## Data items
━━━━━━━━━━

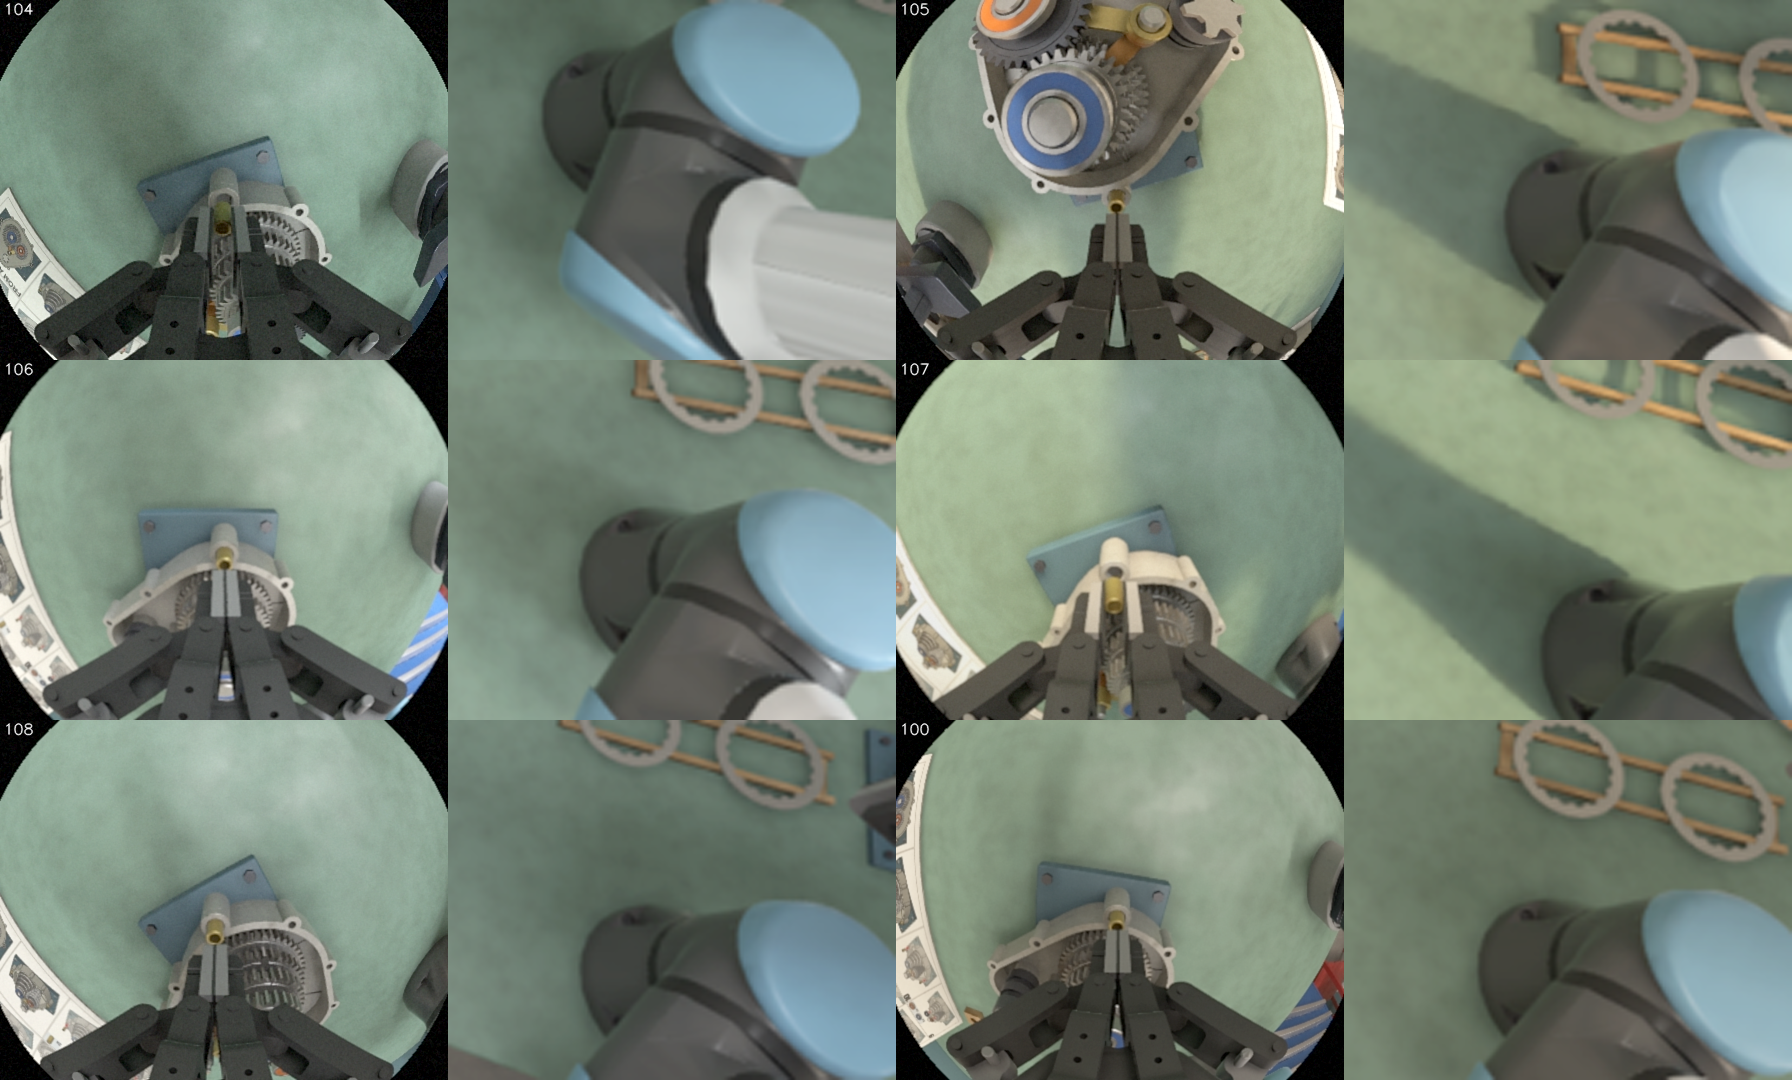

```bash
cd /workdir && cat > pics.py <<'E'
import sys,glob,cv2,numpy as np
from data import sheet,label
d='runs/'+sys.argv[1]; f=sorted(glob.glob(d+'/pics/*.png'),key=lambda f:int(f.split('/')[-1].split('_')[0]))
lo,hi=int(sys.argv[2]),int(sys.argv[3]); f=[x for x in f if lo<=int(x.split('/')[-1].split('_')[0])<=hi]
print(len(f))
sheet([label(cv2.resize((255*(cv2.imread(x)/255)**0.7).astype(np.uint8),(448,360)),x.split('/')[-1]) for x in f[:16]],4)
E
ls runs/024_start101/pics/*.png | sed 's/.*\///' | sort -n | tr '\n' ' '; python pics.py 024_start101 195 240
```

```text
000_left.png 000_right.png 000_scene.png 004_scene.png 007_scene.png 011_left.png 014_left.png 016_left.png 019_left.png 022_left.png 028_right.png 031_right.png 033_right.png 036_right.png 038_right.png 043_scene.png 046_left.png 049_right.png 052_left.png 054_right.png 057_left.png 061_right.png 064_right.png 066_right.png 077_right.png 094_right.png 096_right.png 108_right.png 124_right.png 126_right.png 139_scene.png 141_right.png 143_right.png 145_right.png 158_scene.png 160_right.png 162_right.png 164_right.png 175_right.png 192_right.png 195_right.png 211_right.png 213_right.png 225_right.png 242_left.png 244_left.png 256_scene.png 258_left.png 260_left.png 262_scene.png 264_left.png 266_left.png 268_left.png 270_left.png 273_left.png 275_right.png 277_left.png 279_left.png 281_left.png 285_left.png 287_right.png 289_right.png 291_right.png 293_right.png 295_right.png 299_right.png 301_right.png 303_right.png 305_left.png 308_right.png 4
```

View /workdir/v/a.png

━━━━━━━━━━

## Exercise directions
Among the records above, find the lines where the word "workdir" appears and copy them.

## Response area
cd /workdir && cat > pics.py <<'E'
View /workdir/v/a.png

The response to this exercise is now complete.